An Interview With Eric Kee, Photoshop Expert

Eric Kee, a PhD candidate in computer science at Dartmouth, has helped to develop a revolutionary software tool that measures how much fashion and beauty images have been altered. In light of recent efforts by lawmakers to regulate the digital manipulation of photographs, I interviewed Kee about the new software, how it might be applied, and how this could give models more control over their images — and their work.

Sara Ziff: So I read that you’re proposing a software tool that measures how much fashion and beauty images have been altered on a scale of 1-5. How did you start working on this?

Eric Kee: In general, I’m interested in problems of whether a picture is real or not. And that’s what my advisor Professor Hany Farid does. I began working with Hany about four years ago now and we’ve worked on a variety of projects.
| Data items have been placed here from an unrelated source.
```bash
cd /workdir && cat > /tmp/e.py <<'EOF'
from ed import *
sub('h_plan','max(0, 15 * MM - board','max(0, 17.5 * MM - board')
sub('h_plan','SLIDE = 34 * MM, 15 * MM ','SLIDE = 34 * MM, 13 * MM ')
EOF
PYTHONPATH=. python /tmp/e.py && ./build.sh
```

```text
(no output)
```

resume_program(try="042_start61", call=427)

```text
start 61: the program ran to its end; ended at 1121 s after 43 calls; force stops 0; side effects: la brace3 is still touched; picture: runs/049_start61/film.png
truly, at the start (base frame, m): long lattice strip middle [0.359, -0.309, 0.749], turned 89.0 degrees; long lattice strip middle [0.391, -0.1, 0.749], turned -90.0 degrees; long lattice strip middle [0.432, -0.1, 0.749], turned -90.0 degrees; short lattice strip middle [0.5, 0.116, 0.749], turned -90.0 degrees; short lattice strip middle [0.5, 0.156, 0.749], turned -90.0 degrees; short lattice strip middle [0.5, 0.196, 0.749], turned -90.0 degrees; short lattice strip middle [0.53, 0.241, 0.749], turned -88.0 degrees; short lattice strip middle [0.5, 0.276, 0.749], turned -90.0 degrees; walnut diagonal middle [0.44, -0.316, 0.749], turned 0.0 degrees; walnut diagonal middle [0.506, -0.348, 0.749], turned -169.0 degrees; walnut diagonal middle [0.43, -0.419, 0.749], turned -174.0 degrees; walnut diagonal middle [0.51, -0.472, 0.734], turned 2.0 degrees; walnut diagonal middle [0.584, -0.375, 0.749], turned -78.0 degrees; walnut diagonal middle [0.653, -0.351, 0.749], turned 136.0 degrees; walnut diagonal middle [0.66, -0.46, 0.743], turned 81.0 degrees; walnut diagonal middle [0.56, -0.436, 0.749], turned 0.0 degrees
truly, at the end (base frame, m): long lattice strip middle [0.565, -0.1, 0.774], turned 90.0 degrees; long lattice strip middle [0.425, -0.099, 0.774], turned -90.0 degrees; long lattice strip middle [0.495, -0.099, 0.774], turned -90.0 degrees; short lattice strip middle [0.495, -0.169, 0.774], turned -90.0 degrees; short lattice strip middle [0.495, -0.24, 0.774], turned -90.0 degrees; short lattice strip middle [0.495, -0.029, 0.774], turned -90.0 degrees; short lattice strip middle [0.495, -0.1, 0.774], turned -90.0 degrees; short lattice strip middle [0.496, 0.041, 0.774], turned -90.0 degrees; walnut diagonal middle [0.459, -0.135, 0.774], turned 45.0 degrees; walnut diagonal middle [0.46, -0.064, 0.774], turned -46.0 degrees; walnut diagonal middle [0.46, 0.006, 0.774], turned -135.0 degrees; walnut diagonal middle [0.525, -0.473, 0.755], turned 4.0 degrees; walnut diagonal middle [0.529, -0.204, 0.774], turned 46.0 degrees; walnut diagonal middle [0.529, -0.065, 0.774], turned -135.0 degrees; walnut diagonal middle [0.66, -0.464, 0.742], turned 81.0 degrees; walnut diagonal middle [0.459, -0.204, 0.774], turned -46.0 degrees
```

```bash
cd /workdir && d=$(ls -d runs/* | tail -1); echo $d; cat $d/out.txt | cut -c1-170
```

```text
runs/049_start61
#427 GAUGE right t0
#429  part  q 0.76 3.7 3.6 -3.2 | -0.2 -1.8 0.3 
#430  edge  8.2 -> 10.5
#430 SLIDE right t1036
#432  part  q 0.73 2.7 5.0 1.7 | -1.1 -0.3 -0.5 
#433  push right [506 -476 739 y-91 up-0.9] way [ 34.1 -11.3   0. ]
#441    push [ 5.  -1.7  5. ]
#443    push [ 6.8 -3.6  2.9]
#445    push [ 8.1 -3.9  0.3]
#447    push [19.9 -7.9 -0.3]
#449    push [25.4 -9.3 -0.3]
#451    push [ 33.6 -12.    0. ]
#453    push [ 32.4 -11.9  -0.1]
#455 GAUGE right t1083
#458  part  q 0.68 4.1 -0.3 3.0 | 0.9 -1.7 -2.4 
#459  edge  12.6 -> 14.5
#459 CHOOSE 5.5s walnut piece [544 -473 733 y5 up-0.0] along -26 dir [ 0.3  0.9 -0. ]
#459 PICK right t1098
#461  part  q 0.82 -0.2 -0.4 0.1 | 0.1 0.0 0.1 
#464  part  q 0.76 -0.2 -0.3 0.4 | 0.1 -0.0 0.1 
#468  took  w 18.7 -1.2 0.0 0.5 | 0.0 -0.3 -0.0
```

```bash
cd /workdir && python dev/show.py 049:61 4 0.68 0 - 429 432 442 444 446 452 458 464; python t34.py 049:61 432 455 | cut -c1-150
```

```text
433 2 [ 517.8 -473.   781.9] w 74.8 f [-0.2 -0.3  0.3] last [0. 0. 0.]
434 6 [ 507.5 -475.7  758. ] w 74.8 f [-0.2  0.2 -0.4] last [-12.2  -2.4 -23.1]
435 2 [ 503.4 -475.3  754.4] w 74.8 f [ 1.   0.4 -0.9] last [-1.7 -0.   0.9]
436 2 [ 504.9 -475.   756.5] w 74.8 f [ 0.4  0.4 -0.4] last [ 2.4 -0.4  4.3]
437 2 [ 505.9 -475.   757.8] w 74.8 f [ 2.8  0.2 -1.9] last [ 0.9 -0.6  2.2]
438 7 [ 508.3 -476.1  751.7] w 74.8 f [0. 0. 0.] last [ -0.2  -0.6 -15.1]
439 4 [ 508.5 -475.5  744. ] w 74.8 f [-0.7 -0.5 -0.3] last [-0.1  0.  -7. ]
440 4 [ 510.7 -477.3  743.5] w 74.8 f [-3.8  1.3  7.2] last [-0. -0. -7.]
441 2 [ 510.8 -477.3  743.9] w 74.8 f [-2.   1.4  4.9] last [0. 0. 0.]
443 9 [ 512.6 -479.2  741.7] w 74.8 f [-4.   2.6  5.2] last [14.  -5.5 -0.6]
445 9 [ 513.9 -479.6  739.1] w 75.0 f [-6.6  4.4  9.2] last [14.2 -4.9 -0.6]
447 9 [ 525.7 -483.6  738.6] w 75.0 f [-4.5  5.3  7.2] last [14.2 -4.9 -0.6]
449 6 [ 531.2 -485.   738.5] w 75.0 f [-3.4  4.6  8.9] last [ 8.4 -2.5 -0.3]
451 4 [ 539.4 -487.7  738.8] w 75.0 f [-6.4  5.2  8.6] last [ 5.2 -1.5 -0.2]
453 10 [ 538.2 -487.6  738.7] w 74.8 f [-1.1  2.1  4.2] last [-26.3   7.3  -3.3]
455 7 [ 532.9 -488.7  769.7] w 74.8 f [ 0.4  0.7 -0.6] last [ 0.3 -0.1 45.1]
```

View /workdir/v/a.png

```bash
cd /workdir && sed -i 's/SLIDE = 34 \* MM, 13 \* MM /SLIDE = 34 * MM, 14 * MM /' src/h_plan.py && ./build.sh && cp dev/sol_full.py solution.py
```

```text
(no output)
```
SZ: What brought you to this particular project — measuring the degree to which fashion and beauty images have been altered?

EK: What brought us to this was the social problem that photographs of people are modified to make them look more “attractive,” and there are documented health issues that relate to body image. We were aware that people were trying to do something about this and we thought we could potentially contribute. Hany heard that in the UK they wanted to legislate that modified photos should be labeled and immediately we realized that almost every photo is going to be modified in some way. It’s not going to be useful to just put a label saying whether or not the photo was modified because every photo would have a label on it, which is meaningless. And so that’s when we came up with this idea to devise a rating system to determine just how much or what kind of changes were made to photographs.

SZ: There is, in fact, research that shows that highly idealized, digitally altered images promote eating disorders, right?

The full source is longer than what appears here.